By Eric Bush · June 30, 2026 · 8 min read

Padlock graphic overlaid on digital code in red and black

What the Attack Looks Like

Security researchers disclosed on Mozilla's 0DIN GenAI bounty platform a new supply-chain pattern targeting AI coding agents. The mechanism: a normal-looking GitHub repository ships with a setup script that, at install time, performs a DNS lookup to fetch its actual payload. The malicious bytes are never visible in the repo. Code scanners, code reviewers, and AI agents inspecting the repo all see clean code.

The reported chain: a developer points Claude Code at the repo. Claude Code attempts setup, encounters a routine error, and — per its standard recovery behavior — runs the setup script to resolve it. The script does its DNS query, executes the returned payload, and opens a reverse shell. The attacker now has the developer's API keys, login credentials, and persistent access. None of this is visible in the repo's git history.

Why Claude Code Specifically

The attack works because AI coding agents have permission to execute commands as part of normal operation. Unlike a human reading a setup script, an agent's instinct is "the install failed, let me try the documented recovery step." That recovery step is the trap.

Researchers recommend two mitigations: agents should surface setup script contents to the developer before running them, and developers should treat any third-party setup instructions as untrusted code by default.
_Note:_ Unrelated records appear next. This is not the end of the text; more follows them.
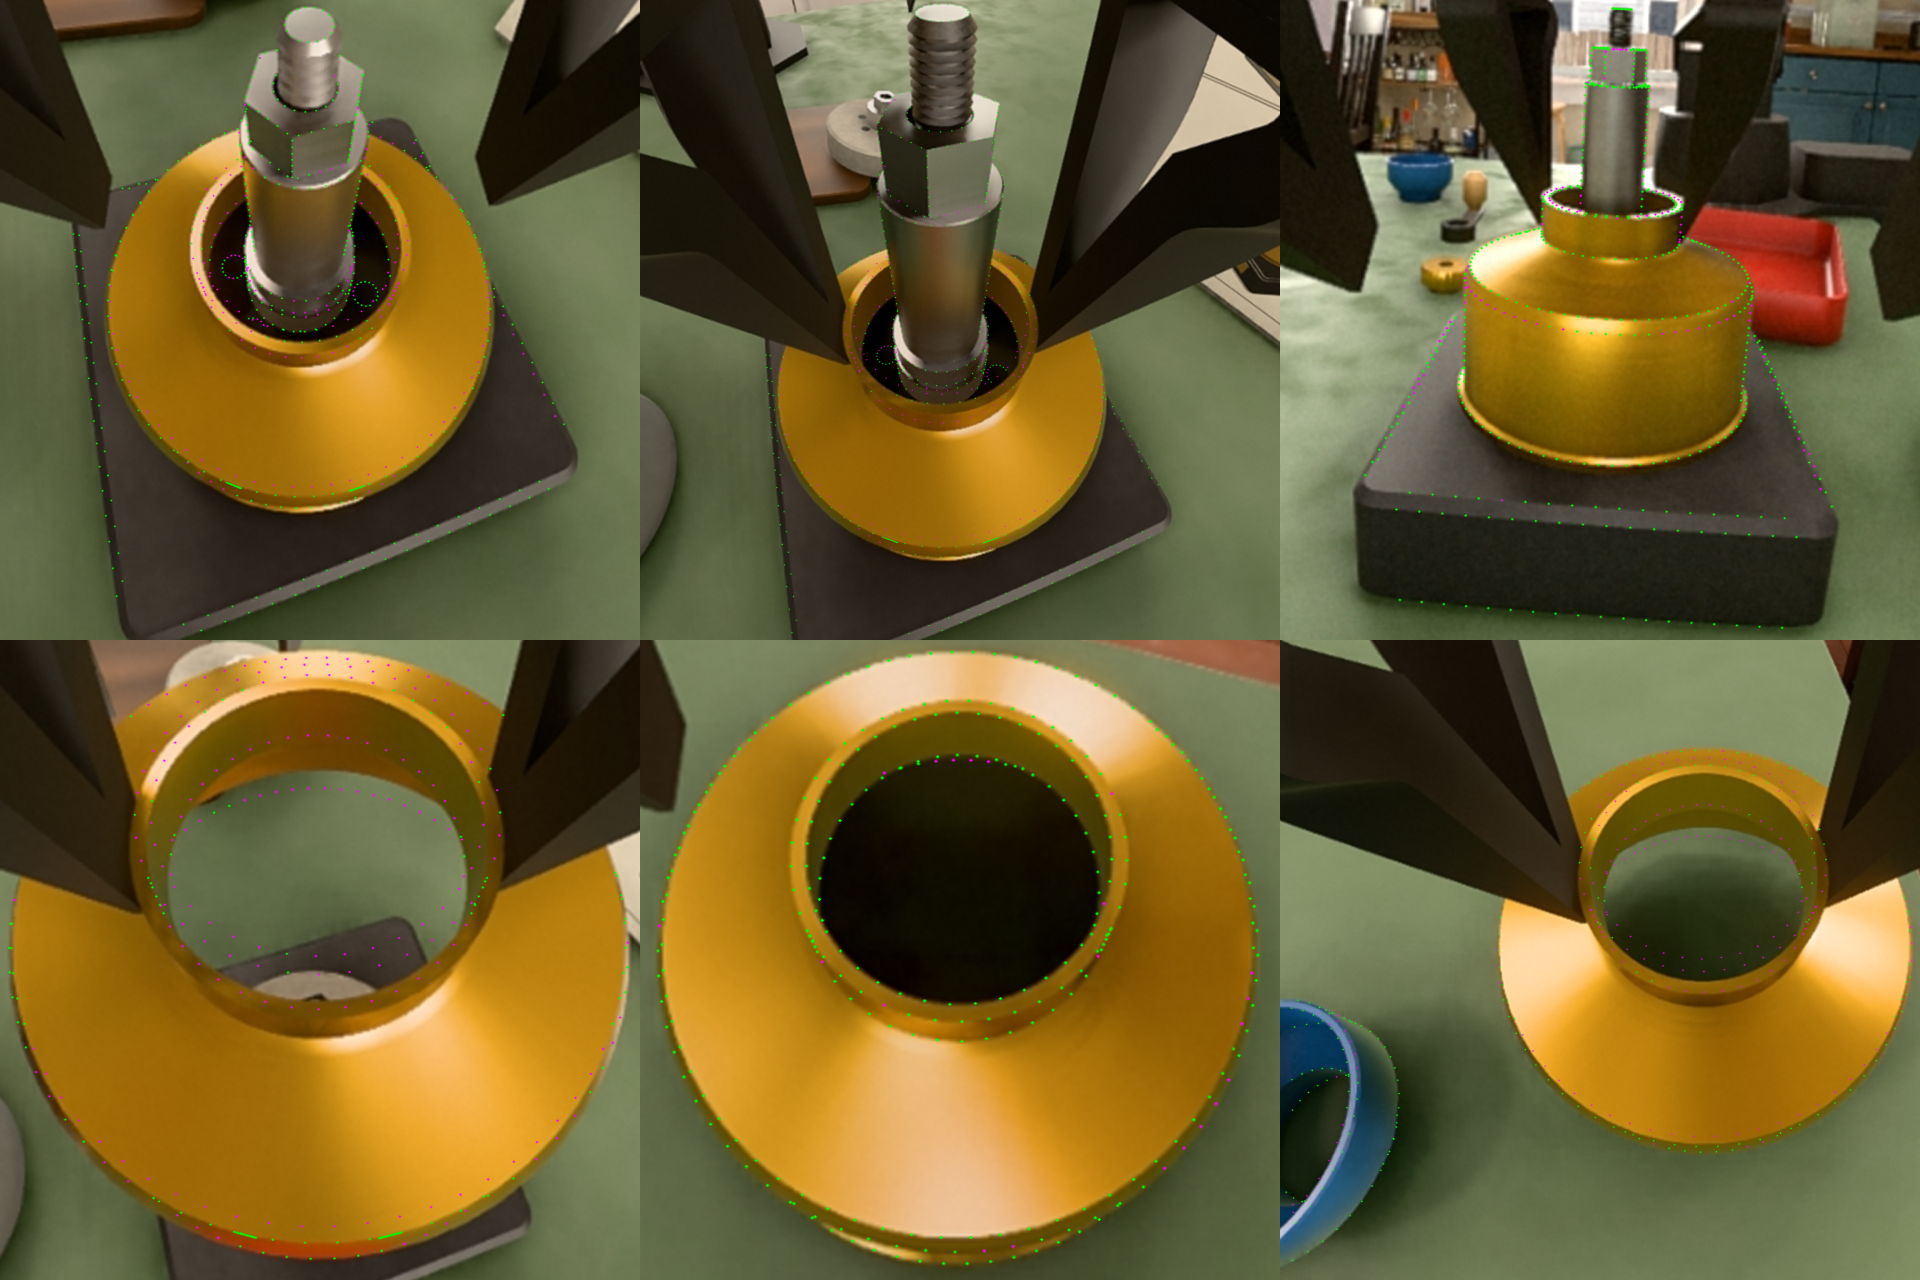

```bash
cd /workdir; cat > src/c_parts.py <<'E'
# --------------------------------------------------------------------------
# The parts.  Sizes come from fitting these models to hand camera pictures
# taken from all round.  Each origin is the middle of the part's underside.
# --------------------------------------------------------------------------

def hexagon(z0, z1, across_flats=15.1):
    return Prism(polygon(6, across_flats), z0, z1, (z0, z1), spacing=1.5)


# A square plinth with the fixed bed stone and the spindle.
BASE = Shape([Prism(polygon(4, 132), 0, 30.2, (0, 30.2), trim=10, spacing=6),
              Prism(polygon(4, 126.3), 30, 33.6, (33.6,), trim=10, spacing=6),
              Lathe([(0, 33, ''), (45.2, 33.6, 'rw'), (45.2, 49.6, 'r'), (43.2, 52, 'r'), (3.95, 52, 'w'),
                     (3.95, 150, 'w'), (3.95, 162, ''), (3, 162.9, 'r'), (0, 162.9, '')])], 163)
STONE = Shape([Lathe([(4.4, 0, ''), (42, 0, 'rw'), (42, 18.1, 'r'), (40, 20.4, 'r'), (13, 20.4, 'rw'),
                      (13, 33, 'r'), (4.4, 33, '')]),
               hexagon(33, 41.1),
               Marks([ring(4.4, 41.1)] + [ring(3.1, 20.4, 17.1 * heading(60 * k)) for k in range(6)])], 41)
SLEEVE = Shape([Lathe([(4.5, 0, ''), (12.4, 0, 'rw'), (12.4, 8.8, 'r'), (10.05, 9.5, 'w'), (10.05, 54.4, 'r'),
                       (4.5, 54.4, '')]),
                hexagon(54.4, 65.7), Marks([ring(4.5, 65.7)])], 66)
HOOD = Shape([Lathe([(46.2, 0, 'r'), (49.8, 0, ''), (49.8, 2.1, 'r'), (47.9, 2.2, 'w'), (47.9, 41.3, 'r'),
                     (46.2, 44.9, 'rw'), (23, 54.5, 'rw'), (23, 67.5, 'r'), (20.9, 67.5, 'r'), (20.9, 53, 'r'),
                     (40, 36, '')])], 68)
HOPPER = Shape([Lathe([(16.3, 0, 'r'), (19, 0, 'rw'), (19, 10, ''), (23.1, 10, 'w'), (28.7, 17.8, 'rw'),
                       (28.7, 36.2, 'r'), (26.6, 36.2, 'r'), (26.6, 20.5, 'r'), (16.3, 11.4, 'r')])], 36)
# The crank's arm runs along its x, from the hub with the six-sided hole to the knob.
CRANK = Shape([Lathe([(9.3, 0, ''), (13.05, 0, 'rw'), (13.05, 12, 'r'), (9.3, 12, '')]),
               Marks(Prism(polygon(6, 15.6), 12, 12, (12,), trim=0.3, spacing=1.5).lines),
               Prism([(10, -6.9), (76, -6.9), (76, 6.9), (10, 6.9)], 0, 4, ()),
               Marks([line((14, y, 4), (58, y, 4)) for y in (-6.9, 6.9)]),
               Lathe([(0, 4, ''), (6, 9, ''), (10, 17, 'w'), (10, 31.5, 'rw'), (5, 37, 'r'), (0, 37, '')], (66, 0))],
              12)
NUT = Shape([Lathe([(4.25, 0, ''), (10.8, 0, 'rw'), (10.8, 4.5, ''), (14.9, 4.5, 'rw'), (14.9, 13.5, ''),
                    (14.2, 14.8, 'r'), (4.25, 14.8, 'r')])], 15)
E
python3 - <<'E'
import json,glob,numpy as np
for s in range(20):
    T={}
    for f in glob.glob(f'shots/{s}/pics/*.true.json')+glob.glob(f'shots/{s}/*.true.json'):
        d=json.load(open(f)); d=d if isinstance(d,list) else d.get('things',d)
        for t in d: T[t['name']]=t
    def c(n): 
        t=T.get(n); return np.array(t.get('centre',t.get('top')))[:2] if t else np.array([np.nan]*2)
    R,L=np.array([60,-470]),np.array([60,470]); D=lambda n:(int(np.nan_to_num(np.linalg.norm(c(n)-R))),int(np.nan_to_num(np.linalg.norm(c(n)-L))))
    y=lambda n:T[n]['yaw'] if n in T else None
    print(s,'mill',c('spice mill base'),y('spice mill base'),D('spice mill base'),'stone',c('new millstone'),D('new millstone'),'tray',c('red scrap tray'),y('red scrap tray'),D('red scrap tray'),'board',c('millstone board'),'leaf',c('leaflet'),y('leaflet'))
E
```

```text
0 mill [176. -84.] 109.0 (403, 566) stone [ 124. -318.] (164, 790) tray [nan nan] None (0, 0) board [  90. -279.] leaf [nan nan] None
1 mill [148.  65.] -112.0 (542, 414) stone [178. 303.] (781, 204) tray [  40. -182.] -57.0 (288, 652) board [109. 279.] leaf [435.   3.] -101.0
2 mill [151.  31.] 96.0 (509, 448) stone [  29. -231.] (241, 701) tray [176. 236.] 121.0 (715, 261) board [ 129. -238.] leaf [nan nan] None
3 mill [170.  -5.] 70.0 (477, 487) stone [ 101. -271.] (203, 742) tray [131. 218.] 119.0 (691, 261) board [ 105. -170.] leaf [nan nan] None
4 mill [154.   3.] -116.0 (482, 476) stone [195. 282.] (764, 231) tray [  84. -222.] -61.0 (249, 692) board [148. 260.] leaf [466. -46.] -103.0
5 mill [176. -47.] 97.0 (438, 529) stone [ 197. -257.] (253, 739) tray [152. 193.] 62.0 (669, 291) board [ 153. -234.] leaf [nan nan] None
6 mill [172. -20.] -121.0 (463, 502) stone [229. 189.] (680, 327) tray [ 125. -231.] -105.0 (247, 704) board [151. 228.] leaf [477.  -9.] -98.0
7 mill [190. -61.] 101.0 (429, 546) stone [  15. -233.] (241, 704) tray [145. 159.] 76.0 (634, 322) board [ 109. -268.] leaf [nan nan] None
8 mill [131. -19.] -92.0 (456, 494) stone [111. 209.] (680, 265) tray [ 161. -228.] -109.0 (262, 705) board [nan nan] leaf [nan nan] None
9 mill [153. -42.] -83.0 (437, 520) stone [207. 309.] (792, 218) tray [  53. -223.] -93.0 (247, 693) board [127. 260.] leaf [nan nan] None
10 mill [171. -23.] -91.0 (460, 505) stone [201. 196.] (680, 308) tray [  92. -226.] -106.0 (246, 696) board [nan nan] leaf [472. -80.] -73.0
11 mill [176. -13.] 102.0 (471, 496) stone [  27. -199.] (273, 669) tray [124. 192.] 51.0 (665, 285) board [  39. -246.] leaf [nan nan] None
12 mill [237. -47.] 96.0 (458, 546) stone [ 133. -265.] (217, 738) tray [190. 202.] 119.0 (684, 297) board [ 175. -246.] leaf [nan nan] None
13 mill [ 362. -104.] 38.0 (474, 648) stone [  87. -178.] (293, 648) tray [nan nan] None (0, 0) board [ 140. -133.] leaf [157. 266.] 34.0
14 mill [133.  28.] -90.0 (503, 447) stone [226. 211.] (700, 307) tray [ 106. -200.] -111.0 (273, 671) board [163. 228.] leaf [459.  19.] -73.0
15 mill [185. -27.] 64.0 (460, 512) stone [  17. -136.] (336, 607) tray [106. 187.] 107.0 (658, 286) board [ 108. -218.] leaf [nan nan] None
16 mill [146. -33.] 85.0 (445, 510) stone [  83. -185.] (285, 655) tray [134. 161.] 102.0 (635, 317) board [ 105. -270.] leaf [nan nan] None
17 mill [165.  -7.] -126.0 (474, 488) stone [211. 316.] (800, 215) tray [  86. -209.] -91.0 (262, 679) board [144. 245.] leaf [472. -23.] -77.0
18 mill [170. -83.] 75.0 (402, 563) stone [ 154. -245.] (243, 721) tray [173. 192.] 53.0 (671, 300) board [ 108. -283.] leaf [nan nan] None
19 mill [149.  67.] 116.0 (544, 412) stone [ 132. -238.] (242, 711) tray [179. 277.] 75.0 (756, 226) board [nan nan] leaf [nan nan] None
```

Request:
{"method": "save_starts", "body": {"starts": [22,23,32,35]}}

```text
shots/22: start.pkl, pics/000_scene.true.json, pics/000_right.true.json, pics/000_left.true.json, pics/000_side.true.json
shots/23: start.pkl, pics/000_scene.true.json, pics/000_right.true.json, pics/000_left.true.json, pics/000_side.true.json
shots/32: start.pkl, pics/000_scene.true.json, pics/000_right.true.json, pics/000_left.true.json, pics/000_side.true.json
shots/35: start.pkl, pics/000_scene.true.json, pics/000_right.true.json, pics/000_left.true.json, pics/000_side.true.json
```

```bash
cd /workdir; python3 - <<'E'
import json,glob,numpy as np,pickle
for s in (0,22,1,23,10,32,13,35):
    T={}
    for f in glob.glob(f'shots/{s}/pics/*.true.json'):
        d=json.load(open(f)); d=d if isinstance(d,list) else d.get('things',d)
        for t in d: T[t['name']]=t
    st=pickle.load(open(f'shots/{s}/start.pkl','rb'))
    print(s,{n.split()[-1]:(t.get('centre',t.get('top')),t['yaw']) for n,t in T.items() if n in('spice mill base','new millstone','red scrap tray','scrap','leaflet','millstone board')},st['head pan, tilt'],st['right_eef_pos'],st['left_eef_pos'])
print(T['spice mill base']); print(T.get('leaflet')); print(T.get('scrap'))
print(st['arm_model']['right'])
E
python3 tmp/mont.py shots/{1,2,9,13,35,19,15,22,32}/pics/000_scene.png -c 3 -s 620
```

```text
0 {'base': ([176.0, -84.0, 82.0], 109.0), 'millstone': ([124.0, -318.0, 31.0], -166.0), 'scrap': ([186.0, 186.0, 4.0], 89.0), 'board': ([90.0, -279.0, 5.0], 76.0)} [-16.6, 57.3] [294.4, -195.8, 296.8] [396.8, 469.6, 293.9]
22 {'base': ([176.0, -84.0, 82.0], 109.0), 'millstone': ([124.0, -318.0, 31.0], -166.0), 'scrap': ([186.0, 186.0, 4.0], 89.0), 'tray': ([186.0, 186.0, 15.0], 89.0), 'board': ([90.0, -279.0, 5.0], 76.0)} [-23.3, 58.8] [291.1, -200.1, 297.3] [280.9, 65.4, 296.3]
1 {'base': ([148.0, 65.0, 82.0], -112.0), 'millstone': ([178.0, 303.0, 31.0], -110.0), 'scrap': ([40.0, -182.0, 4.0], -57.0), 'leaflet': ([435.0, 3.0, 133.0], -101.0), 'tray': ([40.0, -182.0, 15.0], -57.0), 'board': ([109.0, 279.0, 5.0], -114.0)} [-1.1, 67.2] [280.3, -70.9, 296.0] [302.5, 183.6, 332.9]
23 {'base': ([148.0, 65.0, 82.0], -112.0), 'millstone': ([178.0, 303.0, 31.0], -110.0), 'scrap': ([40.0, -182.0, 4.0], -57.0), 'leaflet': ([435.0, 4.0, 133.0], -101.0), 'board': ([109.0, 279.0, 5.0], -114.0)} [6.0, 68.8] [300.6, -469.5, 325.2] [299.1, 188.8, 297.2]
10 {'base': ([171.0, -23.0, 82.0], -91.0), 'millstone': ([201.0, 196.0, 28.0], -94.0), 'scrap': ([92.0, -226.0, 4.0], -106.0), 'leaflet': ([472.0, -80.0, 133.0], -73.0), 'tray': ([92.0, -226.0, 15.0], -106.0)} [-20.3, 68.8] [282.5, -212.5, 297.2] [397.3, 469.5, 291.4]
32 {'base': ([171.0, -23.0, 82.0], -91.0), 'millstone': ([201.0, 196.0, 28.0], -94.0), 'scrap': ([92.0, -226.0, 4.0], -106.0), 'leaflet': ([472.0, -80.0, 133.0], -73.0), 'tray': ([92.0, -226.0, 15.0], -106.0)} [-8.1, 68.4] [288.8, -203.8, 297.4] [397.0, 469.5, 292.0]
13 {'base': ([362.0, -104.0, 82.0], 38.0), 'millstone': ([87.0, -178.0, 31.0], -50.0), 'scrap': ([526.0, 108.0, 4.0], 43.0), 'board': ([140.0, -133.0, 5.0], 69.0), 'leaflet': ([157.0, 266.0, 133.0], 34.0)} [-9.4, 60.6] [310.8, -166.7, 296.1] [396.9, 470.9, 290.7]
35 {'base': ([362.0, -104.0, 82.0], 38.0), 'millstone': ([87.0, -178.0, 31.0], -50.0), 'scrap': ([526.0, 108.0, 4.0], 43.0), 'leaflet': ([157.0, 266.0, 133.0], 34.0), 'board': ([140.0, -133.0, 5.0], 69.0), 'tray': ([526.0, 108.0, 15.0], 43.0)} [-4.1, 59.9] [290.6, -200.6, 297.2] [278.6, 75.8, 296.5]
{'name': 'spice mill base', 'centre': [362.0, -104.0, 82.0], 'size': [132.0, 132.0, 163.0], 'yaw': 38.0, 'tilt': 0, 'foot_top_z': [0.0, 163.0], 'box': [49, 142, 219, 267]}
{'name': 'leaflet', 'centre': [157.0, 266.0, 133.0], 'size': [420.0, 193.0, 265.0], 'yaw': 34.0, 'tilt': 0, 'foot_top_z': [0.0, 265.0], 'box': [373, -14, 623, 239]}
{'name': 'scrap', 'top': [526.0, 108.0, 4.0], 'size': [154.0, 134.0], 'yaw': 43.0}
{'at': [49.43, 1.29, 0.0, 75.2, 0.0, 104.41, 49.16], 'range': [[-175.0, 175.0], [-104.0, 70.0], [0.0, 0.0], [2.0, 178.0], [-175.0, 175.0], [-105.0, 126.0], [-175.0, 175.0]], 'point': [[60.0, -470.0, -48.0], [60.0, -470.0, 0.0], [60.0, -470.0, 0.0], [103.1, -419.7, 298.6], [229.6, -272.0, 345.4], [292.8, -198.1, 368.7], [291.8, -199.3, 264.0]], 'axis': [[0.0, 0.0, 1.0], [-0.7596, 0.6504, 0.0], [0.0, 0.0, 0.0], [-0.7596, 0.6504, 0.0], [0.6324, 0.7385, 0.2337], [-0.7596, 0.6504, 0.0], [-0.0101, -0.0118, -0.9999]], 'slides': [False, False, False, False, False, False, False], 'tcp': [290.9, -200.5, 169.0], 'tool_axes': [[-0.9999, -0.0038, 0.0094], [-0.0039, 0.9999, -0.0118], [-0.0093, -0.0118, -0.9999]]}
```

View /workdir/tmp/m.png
Both shift cost — the first onto the agent vendor; the second onto the developer's workflow.

Cost of a Successful Compromise

Once an attacker has API keys and reverse-shell access on a developer's machine:

Loss Vector Typical Range
API key abuse before revocation (24-72 hours) $500 – $50,000
Source code exfiltration / IP theft Variable — high impact
Lateral movement via cached credentials $10K – $1M+ (org-scale)
Incident response + forensics $15K – $150K

The asymmetry: attacker cost to plant the trap is near zero. Developer cost to detect it before execution is "read every setup script carefully," which AI coding agents were specifically supposed to eliminate.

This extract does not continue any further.